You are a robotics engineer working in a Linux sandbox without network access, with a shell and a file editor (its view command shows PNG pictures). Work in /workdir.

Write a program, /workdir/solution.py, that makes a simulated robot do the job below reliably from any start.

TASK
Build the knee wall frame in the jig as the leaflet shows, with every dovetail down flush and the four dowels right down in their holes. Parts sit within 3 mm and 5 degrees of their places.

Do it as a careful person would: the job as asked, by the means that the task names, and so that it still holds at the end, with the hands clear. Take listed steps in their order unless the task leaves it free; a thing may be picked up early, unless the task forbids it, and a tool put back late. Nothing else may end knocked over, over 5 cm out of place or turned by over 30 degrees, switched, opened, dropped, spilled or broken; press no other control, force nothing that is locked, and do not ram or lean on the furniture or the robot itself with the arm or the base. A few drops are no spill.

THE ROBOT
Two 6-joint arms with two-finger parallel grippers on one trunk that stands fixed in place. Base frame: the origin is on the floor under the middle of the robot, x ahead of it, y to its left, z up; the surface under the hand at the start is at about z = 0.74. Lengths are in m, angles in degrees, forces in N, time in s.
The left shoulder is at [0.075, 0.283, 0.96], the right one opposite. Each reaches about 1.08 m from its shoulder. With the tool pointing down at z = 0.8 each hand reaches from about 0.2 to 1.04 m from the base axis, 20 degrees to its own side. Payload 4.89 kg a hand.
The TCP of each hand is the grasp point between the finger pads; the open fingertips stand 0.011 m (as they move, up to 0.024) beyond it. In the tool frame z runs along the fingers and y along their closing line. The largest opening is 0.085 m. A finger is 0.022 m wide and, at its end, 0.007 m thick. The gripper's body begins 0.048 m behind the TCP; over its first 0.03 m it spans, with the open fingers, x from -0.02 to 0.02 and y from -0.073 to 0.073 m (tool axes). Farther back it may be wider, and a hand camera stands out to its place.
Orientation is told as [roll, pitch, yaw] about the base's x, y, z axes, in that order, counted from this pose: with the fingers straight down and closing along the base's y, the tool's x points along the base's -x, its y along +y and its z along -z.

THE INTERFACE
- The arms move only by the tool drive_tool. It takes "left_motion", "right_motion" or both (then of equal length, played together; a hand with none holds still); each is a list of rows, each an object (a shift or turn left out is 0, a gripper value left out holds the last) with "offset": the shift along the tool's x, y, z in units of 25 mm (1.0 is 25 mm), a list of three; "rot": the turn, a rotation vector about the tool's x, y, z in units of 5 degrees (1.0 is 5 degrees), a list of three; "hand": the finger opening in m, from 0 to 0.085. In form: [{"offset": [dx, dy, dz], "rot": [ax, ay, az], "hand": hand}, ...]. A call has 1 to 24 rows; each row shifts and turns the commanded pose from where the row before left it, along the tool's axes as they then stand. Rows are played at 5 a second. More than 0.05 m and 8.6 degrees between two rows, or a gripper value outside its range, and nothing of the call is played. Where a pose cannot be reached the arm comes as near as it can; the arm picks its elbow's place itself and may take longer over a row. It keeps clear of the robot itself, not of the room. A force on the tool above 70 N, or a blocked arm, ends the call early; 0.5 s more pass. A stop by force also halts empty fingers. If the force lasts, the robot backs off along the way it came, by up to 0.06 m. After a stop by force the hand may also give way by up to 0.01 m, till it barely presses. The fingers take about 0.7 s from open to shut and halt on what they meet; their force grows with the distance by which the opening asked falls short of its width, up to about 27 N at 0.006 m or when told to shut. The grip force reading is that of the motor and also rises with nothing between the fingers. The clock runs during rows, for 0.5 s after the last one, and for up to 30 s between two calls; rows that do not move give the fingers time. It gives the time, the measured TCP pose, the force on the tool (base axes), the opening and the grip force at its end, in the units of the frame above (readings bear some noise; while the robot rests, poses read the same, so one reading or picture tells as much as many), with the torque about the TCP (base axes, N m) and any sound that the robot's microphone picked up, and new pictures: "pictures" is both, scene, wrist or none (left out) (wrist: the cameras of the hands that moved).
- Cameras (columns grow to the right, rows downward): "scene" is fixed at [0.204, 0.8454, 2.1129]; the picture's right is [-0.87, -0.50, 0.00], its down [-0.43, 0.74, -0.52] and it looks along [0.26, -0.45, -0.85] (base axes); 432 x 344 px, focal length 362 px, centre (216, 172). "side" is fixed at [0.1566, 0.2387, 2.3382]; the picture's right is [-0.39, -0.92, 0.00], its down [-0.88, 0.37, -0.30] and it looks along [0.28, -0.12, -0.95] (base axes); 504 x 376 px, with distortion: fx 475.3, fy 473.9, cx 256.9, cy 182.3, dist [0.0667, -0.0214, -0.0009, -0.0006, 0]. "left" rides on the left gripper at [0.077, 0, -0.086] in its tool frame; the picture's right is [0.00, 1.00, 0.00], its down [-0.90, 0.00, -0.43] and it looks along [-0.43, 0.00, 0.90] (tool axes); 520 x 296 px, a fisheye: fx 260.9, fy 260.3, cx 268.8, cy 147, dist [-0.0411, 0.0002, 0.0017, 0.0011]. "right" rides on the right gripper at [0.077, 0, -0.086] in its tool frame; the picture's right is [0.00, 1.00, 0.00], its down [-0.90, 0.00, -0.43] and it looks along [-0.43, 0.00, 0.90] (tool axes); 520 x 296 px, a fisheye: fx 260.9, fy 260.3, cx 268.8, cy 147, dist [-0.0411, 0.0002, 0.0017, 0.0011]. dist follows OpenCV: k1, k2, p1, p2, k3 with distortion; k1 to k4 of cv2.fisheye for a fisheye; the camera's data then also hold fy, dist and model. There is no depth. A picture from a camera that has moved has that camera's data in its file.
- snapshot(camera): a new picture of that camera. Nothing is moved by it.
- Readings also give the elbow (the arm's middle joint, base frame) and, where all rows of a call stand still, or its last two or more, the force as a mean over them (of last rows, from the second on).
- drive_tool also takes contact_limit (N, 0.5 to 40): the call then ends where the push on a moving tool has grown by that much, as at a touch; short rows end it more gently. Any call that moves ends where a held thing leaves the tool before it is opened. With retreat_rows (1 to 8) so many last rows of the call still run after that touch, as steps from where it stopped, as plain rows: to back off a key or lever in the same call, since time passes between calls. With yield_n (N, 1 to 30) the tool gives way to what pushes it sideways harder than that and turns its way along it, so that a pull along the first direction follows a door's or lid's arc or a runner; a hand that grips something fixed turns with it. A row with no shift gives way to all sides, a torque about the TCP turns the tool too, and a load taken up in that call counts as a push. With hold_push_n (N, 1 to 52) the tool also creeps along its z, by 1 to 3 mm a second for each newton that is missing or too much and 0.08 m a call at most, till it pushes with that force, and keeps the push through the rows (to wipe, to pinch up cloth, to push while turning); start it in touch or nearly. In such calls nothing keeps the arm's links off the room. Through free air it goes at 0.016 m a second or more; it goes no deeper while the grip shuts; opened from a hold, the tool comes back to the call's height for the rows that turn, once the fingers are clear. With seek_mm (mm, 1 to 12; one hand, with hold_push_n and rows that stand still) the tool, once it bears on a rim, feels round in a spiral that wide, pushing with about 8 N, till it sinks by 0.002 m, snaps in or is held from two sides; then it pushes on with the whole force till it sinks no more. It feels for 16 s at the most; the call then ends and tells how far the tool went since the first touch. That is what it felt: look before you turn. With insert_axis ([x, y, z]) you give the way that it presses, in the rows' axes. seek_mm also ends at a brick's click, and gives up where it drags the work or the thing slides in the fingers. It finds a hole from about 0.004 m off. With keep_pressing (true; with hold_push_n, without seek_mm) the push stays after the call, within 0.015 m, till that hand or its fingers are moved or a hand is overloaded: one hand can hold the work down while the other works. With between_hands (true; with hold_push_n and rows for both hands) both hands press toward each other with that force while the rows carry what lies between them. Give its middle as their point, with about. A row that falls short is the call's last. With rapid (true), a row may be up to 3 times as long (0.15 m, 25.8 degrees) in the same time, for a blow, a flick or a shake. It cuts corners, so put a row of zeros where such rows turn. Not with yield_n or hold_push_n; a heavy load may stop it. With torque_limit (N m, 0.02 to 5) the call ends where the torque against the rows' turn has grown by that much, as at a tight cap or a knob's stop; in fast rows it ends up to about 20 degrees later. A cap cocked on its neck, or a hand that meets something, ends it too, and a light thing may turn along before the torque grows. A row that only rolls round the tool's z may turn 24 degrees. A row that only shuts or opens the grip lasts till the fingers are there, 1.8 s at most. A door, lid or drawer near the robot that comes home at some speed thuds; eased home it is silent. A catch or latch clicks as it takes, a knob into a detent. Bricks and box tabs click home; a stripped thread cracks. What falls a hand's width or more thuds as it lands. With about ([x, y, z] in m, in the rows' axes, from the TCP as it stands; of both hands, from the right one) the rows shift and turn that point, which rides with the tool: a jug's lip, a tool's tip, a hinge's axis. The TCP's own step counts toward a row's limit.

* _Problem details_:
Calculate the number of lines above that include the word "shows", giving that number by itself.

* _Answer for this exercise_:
2